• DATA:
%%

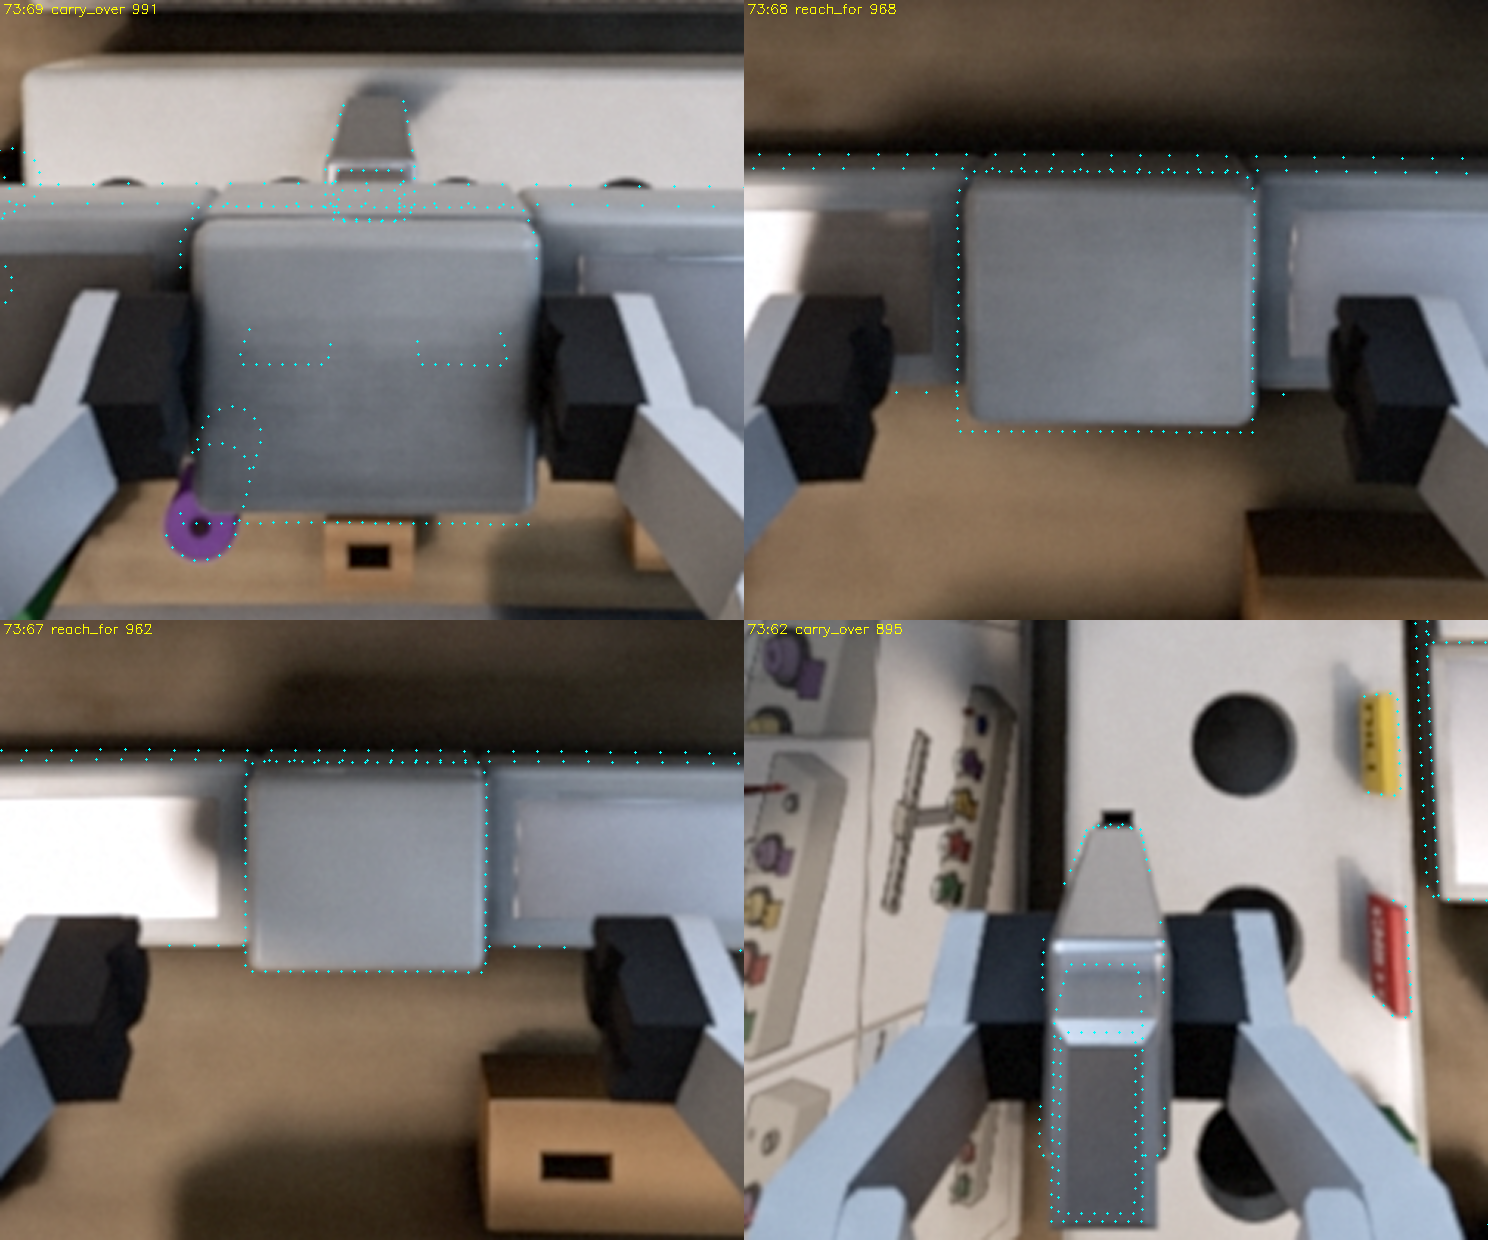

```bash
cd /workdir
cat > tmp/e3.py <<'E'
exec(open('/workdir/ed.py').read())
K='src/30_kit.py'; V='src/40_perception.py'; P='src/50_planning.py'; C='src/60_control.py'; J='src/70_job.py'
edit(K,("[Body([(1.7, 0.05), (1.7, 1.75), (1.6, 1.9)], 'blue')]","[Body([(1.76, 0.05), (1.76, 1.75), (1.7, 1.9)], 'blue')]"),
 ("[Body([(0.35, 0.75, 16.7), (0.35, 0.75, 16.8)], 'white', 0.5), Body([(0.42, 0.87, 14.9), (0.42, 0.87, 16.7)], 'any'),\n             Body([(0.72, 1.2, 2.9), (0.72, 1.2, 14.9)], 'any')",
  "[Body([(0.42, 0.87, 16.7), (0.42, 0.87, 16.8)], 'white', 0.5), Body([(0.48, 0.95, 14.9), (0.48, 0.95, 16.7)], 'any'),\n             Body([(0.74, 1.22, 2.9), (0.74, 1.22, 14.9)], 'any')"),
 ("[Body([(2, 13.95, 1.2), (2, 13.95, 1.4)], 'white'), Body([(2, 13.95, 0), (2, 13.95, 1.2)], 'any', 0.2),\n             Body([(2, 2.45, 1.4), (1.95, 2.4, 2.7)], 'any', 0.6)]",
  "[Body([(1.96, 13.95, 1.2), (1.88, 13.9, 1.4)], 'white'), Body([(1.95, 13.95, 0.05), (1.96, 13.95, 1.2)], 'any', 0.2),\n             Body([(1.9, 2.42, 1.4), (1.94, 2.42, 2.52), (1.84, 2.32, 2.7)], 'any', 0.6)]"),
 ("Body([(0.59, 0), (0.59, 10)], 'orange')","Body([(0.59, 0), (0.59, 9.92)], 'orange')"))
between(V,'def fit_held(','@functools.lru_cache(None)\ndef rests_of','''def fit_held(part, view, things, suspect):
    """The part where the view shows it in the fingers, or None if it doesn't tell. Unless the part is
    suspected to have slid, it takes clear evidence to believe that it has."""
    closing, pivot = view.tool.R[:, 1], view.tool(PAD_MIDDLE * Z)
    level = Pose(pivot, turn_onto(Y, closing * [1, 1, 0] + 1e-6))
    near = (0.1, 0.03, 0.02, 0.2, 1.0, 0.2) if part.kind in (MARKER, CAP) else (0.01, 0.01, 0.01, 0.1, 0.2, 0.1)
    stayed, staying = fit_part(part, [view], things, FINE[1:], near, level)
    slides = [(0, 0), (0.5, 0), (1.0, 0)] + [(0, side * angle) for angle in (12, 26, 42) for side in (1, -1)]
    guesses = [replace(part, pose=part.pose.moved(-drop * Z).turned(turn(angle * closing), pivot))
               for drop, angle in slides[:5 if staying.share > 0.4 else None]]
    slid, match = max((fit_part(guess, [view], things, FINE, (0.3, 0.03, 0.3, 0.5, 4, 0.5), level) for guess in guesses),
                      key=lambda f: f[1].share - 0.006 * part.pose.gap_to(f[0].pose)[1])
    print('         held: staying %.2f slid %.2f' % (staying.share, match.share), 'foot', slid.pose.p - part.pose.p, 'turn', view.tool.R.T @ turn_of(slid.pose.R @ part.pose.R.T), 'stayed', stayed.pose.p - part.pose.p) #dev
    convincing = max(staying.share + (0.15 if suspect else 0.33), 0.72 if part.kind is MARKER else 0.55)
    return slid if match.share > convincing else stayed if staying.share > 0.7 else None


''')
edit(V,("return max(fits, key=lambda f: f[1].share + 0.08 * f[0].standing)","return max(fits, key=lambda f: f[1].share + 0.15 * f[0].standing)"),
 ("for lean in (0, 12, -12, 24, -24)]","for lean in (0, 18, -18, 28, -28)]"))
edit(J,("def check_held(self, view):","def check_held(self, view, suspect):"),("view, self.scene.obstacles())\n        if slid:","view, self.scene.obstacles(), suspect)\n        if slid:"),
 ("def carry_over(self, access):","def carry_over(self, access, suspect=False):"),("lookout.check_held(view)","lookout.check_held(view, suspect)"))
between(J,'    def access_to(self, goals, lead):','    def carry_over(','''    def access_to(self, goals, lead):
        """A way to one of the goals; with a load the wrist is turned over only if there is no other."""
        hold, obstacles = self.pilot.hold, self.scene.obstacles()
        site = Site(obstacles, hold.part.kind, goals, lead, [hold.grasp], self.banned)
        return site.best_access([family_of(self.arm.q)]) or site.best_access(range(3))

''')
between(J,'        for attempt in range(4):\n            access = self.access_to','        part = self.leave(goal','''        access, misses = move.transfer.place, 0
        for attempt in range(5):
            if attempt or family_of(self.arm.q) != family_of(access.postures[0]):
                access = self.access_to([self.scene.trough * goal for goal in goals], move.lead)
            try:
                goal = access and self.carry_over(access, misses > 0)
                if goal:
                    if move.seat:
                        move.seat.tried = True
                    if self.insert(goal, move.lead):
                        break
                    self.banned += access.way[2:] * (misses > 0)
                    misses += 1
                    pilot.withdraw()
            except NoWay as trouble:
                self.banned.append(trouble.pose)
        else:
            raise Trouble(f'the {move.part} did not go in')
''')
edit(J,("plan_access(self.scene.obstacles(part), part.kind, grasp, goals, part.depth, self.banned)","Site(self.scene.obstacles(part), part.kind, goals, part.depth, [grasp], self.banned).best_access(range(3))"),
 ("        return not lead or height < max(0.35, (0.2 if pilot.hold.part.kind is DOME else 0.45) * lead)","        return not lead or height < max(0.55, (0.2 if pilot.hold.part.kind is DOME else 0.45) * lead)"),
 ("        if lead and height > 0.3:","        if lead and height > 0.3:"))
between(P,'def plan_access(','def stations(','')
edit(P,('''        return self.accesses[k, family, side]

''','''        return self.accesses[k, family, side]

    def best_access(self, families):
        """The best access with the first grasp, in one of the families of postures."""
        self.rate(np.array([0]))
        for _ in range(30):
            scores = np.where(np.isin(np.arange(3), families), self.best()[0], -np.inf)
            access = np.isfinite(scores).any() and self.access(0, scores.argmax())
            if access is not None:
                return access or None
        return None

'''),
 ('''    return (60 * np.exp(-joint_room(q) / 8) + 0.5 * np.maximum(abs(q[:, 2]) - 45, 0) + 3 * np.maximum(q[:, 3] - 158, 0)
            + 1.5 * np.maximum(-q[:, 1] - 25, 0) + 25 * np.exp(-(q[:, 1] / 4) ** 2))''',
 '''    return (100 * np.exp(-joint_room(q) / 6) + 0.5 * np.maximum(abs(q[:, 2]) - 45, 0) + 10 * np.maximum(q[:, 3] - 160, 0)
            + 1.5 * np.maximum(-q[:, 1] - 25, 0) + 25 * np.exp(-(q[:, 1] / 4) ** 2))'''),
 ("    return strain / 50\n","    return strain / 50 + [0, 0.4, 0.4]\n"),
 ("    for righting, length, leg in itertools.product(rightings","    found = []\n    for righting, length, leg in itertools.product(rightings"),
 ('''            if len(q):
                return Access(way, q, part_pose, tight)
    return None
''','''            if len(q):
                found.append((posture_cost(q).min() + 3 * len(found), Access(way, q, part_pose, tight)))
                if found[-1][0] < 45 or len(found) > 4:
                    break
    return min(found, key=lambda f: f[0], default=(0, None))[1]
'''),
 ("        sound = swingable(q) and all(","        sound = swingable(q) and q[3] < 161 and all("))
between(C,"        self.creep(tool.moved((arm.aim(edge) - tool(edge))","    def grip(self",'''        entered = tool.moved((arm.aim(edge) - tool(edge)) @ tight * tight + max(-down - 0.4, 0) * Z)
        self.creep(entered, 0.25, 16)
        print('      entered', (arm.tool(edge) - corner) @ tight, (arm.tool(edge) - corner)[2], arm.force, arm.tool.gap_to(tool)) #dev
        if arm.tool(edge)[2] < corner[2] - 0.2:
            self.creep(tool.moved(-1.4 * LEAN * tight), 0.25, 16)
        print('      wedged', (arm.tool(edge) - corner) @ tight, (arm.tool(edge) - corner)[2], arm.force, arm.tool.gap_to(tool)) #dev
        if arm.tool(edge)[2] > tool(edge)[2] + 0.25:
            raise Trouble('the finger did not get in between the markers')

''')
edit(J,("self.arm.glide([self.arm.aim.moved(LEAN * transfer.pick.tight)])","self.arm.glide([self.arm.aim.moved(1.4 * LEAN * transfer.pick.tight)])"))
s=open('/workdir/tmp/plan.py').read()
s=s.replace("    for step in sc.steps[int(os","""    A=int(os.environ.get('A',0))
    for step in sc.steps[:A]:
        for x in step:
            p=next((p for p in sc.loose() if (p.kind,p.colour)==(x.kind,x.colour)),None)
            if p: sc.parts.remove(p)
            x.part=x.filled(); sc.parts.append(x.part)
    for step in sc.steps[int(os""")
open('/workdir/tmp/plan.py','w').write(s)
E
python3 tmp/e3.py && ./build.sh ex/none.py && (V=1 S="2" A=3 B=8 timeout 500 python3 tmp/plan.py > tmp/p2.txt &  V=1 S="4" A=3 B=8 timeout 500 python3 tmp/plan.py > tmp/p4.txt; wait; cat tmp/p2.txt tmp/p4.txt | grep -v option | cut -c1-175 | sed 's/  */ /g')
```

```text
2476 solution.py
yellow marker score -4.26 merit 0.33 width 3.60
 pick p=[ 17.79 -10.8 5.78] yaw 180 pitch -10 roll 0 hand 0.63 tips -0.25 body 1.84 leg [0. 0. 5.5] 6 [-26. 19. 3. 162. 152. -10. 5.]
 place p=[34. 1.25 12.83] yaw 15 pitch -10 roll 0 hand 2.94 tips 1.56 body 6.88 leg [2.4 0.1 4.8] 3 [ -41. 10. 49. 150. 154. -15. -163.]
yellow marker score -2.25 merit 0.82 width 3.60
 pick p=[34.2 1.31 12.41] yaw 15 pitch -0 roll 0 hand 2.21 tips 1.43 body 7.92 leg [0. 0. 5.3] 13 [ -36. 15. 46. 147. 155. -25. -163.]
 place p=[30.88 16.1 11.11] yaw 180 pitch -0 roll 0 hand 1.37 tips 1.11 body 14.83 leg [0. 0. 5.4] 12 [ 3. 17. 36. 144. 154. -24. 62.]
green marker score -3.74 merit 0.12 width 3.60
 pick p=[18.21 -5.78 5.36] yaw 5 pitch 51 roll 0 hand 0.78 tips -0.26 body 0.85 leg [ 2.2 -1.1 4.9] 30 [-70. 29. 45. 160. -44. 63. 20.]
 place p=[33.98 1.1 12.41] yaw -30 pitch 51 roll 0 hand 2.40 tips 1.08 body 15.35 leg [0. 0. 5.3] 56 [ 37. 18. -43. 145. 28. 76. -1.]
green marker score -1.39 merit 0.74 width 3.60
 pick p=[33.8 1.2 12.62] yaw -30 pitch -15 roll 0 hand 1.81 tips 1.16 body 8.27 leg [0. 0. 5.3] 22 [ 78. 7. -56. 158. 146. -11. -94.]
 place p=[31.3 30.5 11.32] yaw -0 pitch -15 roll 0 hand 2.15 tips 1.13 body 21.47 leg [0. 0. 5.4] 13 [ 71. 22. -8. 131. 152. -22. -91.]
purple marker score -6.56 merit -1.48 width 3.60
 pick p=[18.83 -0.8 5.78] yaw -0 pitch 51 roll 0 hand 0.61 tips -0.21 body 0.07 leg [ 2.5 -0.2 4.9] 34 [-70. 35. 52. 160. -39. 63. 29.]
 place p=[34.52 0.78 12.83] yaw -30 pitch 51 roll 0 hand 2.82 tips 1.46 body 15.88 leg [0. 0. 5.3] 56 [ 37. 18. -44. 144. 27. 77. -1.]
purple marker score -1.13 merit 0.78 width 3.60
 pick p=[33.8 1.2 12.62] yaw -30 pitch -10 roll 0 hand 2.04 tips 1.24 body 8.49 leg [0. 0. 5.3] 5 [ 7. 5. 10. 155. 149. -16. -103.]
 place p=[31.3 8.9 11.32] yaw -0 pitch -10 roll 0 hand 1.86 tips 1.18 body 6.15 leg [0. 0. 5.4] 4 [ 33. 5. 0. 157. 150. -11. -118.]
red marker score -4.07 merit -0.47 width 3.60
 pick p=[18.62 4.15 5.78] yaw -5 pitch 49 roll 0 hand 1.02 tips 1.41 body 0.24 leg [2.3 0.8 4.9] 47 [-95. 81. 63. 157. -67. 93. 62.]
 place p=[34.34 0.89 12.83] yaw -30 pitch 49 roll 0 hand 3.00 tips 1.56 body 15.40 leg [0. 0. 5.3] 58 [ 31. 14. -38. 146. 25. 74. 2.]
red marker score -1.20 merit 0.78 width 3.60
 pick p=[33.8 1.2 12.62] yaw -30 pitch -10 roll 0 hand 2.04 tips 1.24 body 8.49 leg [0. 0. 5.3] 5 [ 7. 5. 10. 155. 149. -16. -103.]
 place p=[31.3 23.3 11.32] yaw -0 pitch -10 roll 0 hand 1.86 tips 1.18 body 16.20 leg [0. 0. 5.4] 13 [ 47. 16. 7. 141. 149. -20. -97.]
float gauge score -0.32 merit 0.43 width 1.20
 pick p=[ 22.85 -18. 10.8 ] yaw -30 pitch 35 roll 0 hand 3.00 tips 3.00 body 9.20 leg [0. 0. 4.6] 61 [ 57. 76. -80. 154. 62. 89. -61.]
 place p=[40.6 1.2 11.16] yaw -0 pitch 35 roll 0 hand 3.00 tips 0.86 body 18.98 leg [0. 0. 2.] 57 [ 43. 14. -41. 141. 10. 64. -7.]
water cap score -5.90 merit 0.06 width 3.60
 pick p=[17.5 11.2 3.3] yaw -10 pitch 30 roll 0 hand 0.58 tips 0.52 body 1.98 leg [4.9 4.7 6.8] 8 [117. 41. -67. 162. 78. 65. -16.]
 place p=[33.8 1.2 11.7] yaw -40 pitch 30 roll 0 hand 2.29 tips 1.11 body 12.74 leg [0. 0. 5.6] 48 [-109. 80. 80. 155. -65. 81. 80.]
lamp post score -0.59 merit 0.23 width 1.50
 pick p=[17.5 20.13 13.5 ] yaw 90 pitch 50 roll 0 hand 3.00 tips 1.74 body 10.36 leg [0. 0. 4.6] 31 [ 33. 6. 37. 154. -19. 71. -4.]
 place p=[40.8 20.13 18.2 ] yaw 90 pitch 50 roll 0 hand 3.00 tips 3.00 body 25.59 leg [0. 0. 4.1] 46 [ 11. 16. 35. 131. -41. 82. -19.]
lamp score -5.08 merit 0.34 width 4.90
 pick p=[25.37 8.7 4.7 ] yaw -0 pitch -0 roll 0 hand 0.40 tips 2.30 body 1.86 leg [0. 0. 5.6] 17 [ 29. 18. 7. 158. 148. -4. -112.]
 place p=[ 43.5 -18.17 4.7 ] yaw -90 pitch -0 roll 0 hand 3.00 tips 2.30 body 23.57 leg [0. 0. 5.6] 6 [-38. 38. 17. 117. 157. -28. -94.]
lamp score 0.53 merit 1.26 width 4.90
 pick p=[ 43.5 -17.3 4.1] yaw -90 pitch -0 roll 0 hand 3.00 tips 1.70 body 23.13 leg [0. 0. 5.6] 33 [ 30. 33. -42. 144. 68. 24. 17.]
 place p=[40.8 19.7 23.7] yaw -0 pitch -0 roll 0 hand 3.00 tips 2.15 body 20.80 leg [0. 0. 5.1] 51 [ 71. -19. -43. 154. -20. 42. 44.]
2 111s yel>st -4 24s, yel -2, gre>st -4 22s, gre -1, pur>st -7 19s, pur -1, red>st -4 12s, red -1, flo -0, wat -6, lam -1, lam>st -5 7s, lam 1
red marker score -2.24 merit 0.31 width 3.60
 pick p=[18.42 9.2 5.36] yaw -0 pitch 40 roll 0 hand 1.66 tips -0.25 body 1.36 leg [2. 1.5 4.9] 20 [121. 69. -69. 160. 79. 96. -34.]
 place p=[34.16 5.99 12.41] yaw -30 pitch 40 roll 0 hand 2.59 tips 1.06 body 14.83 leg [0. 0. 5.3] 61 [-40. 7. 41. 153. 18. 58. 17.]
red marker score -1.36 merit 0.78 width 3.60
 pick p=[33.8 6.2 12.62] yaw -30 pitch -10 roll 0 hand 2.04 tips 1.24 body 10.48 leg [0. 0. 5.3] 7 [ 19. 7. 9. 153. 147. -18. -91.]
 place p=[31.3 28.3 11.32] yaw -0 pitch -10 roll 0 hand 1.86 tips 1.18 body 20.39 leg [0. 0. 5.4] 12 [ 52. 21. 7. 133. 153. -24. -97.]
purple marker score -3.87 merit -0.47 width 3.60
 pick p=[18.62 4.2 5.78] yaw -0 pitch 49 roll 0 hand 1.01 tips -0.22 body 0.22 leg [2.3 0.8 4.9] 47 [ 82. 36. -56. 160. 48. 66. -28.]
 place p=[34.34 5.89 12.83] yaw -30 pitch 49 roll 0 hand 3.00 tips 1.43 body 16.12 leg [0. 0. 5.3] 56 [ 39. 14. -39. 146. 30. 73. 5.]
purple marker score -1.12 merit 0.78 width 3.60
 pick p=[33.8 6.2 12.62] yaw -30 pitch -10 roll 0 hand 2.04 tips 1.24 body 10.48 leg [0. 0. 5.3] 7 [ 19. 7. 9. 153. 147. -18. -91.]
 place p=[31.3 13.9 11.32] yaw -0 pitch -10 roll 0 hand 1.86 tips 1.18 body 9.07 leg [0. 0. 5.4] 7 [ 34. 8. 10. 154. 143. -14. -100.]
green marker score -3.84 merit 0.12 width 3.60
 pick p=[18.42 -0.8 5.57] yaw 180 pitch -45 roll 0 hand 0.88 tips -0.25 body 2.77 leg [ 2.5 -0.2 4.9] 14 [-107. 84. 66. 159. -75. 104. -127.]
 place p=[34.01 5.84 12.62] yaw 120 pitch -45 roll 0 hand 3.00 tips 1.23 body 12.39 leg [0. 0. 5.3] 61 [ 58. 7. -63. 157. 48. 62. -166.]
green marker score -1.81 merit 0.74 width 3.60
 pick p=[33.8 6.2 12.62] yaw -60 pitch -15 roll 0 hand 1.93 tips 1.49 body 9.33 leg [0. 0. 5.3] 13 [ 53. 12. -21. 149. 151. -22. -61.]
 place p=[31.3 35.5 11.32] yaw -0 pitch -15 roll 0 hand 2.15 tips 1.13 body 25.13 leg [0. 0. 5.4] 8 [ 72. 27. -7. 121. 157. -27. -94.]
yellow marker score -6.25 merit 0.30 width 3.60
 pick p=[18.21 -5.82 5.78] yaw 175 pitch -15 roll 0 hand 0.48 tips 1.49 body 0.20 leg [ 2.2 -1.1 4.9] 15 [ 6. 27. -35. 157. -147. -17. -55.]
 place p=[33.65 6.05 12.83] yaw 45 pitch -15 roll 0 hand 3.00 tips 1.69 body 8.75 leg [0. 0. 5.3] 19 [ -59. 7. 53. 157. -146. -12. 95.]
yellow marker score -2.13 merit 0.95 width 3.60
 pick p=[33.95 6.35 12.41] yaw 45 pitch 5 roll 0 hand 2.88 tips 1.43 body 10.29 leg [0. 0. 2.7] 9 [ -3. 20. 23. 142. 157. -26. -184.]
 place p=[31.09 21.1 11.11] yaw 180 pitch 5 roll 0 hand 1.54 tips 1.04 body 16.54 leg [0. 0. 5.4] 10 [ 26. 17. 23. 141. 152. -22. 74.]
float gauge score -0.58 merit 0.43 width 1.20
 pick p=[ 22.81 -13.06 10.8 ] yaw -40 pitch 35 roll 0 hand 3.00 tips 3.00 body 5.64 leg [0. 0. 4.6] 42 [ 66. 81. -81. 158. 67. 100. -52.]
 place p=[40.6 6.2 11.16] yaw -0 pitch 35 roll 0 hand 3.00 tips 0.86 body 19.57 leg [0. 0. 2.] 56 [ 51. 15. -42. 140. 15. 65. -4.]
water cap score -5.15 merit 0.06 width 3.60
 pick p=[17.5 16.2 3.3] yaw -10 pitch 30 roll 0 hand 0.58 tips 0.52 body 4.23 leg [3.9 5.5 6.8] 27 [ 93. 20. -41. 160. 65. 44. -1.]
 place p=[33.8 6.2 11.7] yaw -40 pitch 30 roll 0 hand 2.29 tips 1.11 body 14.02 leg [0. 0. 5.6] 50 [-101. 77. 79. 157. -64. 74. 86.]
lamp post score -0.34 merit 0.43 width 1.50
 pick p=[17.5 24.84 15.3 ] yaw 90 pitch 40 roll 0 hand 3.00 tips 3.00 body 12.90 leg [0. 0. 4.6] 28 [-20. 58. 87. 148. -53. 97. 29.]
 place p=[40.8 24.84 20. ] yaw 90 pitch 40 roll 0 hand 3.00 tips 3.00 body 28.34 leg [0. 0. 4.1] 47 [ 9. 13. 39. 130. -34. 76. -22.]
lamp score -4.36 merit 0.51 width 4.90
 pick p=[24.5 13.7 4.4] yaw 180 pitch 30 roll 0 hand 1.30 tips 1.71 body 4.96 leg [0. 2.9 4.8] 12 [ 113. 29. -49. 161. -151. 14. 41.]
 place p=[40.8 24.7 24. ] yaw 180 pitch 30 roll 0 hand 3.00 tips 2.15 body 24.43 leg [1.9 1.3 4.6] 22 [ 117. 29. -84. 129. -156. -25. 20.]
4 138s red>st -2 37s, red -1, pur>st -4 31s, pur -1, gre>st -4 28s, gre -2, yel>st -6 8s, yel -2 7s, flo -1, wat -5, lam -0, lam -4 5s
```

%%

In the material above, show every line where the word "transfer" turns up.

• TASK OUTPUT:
between(J,'        for attempt in range(4):\n            access = self.access_to','        part = self.leave(goal','''        access, misses = move.transfer.place, 0
edit(J,("self.arm.glide([self.arm.aim.moved(LEAN * transfer.pick.tight)])","self.arm.glide([self.arm.aim.moved(1.4 * LEAN * transfer.pick.tight)])"))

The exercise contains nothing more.